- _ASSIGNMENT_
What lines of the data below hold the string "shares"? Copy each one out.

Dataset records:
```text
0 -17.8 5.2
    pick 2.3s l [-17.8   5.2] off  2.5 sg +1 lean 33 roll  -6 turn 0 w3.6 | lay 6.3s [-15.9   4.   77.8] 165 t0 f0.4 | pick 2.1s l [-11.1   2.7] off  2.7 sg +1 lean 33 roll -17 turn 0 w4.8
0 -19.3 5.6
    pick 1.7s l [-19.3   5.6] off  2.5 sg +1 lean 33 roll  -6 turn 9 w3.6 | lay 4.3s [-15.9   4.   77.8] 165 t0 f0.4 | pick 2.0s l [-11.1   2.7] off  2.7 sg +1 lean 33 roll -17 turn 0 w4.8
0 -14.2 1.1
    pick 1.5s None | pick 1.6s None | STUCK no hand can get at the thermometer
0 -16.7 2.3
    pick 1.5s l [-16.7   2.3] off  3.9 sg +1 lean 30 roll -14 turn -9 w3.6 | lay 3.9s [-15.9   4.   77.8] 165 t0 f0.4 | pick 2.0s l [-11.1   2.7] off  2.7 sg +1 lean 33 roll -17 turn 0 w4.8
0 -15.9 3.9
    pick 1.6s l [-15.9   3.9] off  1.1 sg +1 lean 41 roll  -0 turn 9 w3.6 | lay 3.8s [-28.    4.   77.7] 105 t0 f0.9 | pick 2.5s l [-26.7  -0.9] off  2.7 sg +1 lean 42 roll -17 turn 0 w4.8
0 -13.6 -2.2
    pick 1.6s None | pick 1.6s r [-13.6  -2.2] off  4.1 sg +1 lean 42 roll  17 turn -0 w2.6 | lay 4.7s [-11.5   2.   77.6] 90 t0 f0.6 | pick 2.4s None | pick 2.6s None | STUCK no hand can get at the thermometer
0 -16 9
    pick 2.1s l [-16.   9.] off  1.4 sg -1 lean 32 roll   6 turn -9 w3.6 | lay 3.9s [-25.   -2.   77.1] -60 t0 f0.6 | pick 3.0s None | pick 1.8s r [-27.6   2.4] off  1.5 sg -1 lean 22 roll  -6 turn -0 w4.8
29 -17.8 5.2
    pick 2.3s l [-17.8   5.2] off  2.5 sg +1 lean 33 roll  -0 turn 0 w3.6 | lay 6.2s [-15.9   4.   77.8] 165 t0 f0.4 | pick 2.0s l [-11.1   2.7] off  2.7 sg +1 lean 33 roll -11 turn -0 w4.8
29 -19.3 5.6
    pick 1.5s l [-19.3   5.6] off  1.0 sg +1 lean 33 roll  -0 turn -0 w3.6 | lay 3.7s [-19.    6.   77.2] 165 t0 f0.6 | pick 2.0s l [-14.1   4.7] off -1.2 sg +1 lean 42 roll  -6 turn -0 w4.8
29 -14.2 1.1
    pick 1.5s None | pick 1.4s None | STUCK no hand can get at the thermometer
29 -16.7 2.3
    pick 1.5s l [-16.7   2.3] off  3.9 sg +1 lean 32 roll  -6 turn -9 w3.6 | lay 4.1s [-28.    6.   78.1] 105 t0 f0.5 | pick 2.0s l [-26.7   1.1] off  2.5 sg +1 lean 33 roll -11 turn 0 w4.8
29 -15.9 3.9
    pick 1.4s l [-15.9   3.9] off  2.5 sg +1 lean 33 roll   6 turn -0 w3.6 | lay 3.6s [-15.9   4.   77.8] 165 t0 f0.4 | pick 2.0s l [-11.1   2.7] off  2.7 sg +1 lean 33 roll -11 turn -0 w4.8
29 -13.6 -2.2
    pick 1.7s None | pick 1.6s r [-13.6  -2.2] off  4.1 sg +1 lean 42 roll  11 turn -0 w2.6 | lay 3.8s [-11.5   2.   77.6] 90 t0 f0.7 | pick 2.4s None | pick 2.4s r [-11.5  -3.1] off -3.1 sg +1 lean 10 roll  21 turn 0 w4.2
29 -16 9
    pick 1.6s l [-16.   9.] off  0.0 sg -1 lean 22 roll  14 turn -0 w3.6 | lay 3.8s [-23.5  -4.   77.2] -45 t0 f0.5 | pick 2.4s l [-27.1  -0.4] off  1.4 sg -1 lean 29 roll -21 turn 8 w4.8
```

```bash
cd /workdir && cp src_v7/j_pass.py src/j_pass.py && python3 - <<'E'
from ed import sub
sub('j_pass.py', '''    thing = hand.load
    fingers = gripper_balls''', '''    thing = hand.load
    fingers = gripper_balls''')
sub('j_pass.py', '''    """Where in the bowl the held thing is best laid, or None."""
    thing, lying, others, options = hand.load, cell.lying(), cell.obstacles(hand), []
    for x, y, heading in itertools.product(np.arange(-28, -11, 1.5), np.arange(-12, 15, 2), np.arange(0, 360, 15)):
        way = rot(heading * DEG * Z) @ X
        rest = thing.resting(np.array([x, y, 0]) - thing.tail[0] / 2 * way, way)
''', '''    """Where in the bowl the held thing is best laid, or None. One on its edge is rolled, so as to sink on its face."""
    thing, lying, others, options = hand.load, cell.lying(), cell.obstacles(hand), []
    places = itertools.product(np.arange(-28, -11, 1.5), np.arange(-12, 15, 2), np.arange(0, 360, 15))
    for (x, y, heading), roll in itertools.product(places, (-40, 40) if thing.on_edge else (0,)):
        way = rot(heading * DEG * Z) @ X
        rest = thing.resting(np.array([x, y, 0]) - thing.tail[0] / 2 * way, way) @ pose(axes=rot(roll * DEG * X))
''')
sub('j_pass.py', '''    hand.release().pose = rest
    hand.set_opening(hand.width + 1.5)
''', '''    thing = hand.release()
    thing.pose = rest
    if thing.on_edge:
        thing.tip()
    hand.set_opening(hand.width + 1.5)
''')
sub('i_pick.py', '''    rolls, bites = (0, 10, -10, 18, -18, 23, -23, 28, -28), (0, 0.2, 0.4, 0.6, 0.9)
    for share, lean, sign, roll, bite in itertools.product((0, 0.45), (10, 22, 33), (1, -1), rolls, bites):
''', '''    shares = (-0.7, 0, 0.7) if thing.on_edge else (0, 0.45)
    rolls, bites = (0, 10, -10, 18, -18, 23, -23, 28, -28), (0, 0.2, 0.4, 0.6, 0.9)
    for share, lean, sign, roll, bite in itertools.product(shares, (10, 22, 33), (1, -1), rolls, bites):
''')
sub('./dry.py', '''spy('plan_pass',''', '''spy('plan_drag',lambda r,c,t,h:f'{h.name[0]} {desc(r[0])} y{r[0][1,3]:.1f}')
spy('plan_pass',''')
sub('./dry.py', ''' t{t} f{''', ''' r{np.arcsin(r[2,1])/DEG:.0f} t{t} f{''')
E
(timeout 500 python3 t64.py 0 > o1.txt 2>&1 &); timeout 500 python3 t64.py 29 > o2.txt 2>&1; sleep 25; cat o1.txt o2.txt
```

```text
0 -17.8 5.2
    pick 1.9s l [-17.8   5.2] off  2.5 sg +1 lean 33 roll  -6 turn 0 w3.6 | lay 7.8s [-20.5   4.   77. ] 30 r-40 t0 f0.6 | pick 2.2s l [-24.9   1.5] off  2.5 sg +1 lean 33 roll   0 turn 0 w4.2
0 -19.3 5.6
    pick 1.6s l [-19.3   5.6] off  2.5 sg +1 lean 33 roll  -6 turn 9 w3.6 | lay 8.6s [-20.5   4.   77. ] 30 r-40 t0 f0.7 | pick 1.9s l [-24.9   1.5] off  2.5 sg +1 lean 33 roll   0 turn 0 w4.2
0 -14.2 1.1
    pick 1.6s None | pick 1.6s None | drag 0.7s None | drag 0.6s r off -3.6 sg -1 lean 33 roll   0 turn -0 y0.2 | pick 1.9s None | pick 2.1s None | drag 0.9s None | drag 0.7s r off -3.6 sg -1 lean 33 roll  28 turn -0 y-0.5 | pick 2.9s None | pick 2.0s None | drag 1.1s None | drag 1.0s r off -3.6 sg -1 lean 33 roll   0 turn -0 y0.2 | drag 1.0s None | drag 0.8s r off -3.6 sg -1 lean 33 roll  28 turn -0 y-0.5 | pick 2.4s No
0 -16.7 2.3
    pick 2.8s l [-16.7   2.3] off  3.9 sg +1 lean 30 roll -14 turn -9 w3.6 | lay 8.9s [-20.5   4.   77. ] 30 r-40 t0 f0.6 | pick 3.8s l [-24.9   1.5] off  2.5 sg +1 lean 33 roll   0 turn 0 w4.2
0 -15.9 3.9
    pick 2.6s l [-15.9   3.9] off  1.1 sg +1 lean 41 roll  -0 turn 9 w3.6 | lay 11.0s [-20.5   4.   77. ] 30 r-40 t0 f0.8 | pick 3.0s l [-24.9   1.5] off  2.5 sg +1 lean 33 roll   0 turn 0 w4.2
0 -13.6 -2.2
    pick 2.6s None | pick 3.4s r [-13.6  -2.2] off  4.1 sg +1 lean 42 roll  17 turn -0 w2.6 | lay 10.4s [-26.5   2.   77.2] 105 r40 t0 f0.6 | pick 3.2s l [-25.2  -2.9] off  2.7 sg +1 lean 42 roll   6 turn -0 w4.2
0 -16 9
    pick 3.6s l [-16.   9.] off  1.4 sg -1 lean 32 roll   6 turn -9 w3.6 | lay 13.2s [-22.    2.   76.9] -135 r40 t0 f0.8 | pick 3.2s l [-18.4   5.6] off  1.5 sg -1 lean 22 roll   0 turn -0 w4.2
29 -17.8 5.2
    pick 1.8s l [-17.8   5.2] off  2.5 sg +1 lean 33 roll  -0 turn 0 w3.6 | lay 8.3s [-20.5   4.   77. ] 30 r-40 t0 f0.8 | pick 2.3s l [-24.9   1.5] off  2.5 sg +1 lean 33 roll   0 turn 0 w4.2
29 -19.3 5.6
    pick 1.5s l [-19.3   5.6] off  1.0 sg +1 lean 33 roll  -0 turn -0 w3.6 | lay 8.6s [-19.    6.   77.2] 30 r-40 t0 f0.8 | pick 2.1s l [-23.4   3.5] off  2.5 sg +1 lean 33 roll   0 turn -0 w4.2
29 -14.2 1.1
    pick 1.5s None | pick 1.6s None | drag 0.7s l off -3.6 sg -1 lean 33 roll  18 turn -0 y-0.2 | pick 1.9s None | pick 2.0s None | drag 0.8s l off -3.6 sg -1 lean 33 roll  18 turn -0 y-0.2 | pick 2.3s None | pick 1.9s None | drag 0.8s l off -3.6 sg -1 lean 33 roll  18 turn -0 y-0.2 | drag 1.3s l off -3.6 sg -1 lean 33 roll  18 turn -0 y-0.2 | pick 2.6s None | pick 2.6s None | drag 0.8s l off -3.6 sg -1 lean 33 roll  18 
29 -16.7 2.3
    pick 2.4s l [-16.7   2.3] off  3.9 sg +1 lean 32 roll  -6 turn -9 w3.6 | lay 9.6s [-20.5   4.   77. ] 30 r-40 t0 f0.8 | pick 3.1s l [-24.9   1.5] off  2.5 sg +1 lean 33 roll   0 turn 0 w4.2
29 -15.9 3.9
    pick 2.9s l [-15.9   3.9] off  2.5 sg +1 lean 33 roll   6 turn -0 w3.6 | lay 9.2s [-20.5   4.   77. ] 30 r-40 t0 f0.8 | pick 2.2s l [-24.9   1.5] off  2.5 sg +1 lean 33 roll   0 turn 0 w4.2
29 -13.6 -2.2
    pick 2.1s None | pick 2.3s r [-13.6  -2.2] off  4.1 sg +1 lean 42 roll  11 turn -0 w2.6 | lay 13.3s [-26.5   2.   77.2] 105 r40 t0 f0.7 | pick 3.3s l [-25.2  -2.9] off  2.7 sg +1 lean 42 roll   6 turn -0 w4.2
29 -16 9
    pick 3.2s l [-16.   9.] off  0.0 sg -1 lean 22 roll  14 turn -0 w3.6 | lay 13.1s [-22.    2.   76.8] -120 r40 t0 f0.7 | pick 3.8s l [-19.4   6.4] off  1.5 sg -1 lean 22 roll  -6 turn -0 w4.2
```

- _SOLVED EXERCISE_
''', '''    shares = (-0.7, 0, 0.7) if thing.on_edge else (0, 0.45)
    for share, lean, sign, roll, bite in itertools.product(shares, (10, 22, 33), (1, -1), rolls, bites):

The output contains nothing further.